While some digital health companies have thrived during the pandemic, others have struggled, including some billion-dollar companies. There are several reasons why this may be the case:

  1. Financial pressures: The pandemic has caused significant economic disruptions, and many digital health companies have struggled to raise new funding or maintain existing revenue streams. This has made it difficult for some companies to continue operating at pre-pandemic levels.

  2. Operational challenges: The rapid shift to telemedicine and remote care has created operational challenges for many digital health companies, including issues related to technology infrastructure, staffing, and regulatory compliance.

  3. Competition: The pandemic has led to a proliferation of new digital health startups, creating a more competitive landscape for established players. This increased competition can make it difficult for established companies to maintain their market share and continue to grow.

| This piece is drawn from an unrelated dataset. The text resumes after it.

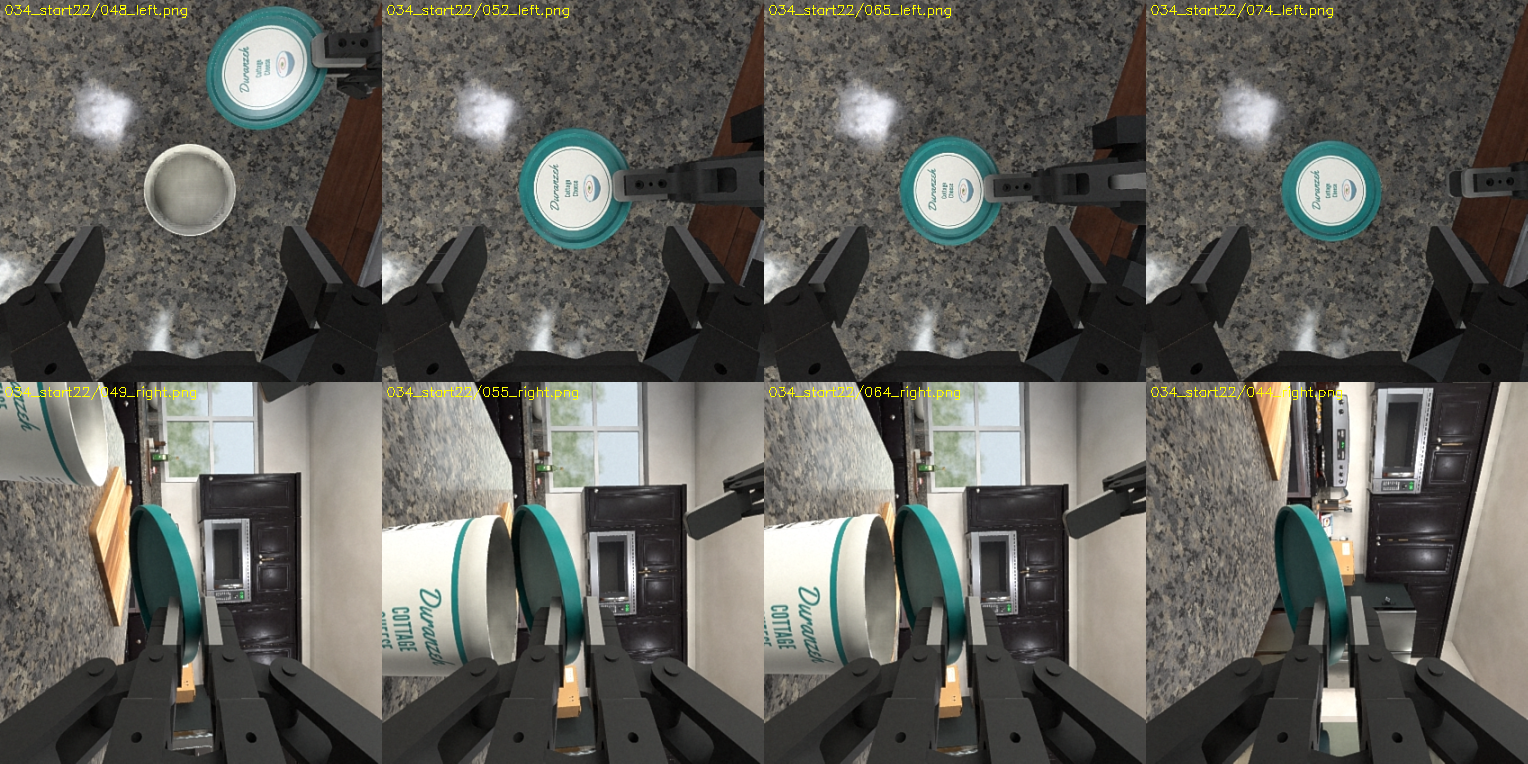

  4. Changes in healthcare policy: The pandemic has led to significant changes in healthcare policy, including expanded telehealth coverage and reimbursement. While this has created new opportunities for some digital health companies, it has also led to increased regulatory scrutiny and changes in reimbursement rates, which can impact companies' revenue streams.

Overall, while some digital health companies have struggled during the pandemic, others have been able to adapt and thrive. The impact of the pandemic on digital health companies is likely to vary depending on a variety of factors, including the specific market niche, the company's business model, and its ability to adapt to changing market conditions.